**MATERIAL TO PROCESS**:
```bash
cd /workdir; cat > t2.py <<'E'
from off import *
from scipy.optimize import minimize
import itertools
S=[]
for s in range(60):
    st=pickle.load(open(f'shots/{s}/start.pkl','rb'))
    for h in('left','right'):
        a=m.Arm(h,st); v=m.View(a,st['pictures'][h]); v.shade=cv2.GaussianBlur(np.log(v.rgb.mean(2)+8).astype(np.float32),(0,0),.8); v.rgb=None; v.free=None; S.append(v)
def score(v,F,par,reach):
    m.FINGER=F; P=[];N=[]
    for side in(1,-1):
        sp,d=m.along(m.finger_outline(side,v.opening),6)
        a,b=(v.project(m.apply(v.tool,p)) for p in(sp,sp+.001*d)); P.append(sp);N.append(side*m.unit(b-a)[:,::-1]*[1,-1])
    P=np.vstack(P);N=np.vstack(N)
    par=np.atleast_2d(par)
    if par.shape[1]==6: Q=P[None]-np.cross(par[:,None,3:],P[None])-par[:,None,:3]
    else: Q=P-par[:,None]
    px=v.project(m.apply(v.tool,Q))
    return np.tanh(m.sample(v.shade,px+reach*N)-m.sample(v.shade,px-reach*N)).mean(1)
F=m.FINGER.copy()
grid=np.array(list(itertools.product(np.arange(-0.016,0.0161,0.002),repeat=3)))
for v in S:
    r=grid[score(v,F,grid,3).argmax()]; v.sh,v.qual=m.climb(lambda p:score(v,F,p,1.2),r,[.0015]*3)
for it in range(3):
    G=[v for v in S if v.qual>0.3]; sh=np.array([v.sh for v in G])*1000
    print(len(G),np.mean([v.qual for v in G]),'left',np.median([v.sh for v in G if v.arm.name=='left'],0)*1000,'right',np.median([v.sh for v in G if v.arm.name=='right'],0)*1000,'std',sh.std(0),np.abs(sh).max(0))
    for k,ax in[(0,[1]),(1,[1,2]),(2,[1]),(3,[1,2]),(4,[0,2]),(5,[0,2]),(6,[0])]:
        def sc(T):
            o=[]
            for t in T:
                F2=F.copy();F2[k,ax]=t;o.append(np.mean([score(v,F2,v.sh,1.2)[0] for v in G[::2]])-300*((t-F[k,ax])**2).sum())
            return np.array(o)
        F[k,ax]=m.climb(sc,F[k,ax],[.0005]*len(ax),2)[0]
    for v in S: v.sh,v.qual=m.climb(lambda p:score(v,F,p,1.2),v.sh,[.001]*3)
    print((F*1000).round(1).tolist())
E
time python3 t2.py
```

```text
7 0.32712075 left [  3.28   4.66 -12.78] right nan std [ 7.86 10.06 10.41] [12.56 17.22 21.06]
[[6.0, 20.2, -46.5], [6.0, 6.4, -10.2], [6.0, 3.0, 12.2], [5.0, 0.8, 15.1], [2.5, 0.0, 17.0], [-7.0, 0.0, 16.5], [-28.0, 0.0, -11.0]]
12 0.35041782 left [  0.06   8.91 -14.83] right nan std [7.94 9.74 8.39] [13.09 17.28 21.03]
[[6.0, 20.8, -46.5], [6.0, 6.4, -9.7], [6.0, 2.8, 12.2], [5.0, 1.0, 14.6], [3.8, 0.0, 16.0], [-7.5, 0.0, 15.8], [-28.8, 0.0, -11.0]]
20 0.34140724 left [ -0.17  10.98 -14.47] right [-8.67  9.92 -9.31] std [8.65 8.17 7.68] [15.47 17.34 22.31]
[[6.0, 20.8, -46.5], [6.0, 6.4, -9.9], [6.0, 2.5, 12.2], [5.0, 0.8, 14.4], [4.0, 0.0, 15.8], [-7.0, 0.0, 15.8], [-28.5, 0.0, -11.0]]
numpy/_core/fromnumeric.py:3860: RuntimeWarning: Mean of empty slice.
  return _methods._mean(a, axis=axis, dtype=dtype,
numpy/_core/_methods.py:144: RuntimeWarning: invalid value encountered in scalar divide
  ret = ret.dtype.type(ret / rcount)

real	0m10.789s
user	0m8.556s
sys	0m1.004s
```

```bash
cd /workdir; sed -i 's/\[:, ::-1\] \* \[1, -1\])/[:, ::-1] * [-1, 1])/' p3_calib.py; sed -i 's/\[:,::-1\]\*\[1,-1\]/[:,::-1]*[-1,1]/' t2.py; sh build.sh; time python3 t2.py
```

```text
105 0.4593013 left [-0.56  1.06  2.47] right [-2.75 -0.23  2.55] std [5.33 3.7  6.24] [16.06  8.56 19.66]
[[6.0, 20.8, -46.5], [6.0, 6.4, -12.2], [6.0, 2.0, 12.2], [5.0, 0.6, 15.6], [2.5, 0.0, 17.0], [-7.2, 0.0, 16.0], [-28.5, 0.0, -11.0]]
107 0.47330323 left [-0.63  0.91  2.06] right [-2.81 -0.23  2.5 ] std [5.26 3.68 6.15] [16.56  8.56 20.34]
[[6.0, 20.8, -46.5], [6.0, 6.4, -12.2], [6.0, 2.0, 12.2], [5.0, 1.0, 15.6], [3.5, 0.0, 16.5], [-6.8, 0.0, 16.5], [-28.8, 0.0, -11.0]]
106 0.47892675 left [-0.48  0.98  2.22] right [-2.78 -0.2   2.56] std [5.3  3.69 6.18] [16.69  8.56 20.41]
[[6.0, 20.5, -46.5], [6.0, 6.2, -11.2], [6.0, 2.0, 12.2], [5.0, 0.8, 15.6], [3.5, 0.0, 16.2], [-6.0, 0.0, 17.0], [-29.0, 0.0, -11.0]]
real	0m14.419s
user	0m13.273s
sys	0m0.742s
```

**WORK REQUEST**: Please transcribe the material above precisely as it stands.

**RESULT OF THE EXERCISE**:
```bash
cd /workdir; cat > t2.py <<'E'
from off import *
from scipy.optimize import minimize
import itertools
S=[]
for s in range(60):
    st=pickle.load(open(f'shots/{s}/start.pkl','rb'))
    for h in('left','right'):
        a=m.Arm(h,st); v=m.View(a,st['pictures'][h]); v.shade=cv2.GaussianBlur(np.log(v.rgb.mean(2)+8).astype(np.float32),(0,0),.8); v.rgb=None; v.free=None; S.append(v)
def score(v,F,par,reach):
    m.FINGER=F; P=[];N=[]
    for side in(1,-1):
        sp,d=m.along(m.finger_outline(side,v.opening),6)
        a,b=(v.project(m.apply(v.tool,p)) for p in(sp,sp+.001*d)); P.append(sp);N.append(side*m.unit(b-a)[:,::-1]*[1,-1])
    P=np.vstack(P);N=np.vstack(N)
    par=np.atleast_2d(par)
    if par.shape[1]==6: Q=P[None]-np.cross(par[:,None,3:],P[None])-par[:,None,:3]
    else: Q=P-par[:,None]
    px=v.project(m.apply(v.tool,Q))
    return np.tanh(m.sample(v.shade,px+reach*N)-m.sample(v.shade,px-reach*N)).mean(1)
F=m.FINGER.copy()
grid=np.array(list(itertools.product(np.arange(-0.016,0.0161,0.002),repeat=3)))
for v in S:
    r=grid[score(v,F,grid,3).argmax()]; v.sh,v.qual=m.climb(lambda p:score(v,F,p,1.2),r,[.0015]*3)
for it in range(3):
    G=[v for v in S if v.qual>0.3]; sh=np.array([v.sh for v in G])*1000
    print(len(G),np.mean([v.qual for v in G]),'left',np.median([v.sh for v in G if v.arm.name=='left'],0)*1000,'right',np.median([v.sh for v in G if v.arm.name=='right'],0)*1000,'std',sh.std(0),np.abs(sh).max(0))
    for k,ax in[(0,[1]),(1,[1,2]),(2,[1]),(3,[1,2]),(4,[0,2]),(5,[0,2]),(6,[0])]:
        def sc(T):
            o=[]
            for t in T:
                F2=F.copy();F2[k,ax]=t;o.append(np.mean([score(v,F2,v.sh,1.2)[0] for v in G[::2]])-300*((t-F[k,ax])**2).sum())
            return np.array(o)
        F[k,ax]=m.climb(sc,F[k,ax],[.0005]*len(ax),2)[0]
    for v in S: v.sh,v.qual=m.climb(lambda p:score(v,F,p,1.2),v.sh,[.001]*3)
    print((F*1000).round(1).tolist())
E
time python3 t2.py
```

```text
7 0.32712075 left [  3.28   4.66 -12.78] right nan std [ 7.86 10.06 10.41] [12.56 17.22 21.06]
[[6.0, 20.2, -46.5], [6.0, 6.4, -10.2], [6.0, 3.0, 12.2], [5.0, 0.8, 15.1], [2.5, 0.0, 17.0], [-7.0, 0.0, 16.5], [-28.0, 0.0, -11.0]]
12 0.35041782 left [  0.06   8.91 -14.83] right nan std [7.94 9.74 8.39] [13.09 17.28 21.03]
[[6.0, 20.8, -46.5], [6.0, 6.4, -9.7], [6.0, 2.8, 12.2], [5.0, 1.0, 14.6], [3.8, 0.0, 16.0], [-7.5, 0.0, 15.8], [-28.8, 0.0, -11.0]]
20 0.34140724 left [ -0.17  10.98 -14.47] right [-8.67  9.92 -9.31] std [8.65 8.17 7.68] [15.47 17.34 22.31]
[[6.0, 20.8, -46.5], [6.0, 6.4, -9.9], [6.0, 2.5, 12.2], [5.0, 0.8, 14.4], [4.0, 0.0, 15.8], [-7.0, 0.0, 15.8], [-28.5, 0.0, -11.0]]
numpy/_core/fromnumeric.py:3860: RuntimeWarning: Mean of empty slice.
  return _methods._mean(a, axis=axis, dtype=dtype,
numpy/_core/_methods.py:144: RuntimeWarning: invalid value encountered in scalar divide
  ret = ret.dtype.type(ret / rcount)

real	0m10.789s
user	0m8.556s
sys	0m1.004s
```

```bash
cd /workdir; sed -i 's/\[:, ::-1\] \* \[1, -1\])/[:, ::-1] * [-1, 1])/' p3_calib.py; sed -i 's/\[:,::-1\]\*\[1,-1\]/[:,::-1]*[-1,1]/' t2.py; sh build.sh; time python3 t2.py
```

```text
105 0.4593013 left [-0.56  1.06  2.47] right [-2.75 -0.23  2.55] std [5.33 3.7  6.24] [16.06  8.56 19.66]
[[6.0, 20.8, -46.5], [6.0, 6.4, -12.2], [6.0, 2.0, 12.2], [5.0, 0.6, 15.6], [2.5, 0.0, 17.0], [-7.2, 0.0, 16.0], [-28.5, 0.0, -11.0]]
107 0.47330323 left [-0.63  0.91  2.06] right [-2.81 -0.23  2.5 ] std [5.26 3.68 6.15] [16.56  8.56 20.34]
[[6.0, 20.8, -46.5], [6.0, 6.4, -12.2], [6.0, 2.0, 12.2], [5.0, 1.0, 15.6], [3.5, 0.0, 16.5], [-6.8, 0.0, 16.5], [-28.8, 0.0, -11.0]]
106 0.47892675 left [-0.48  0.98  2.22] right [-2.78 -0.2   2.56] std [5.3  3.69 6.18] [16.69  8.56 20.41]
[[6.0, 20.5, -46.5], [6.0, 6.2, -11.2], [6.0, 2.0, 12.2], [5.0, 0.8, 15.6], [3.5, 0.0, 16.2], [-6.0, 0.0, 17.0], [-29.0, 0.0, -11.0]]
real	0m14.419s
user	0m13.273s
sys	0m0.742s
```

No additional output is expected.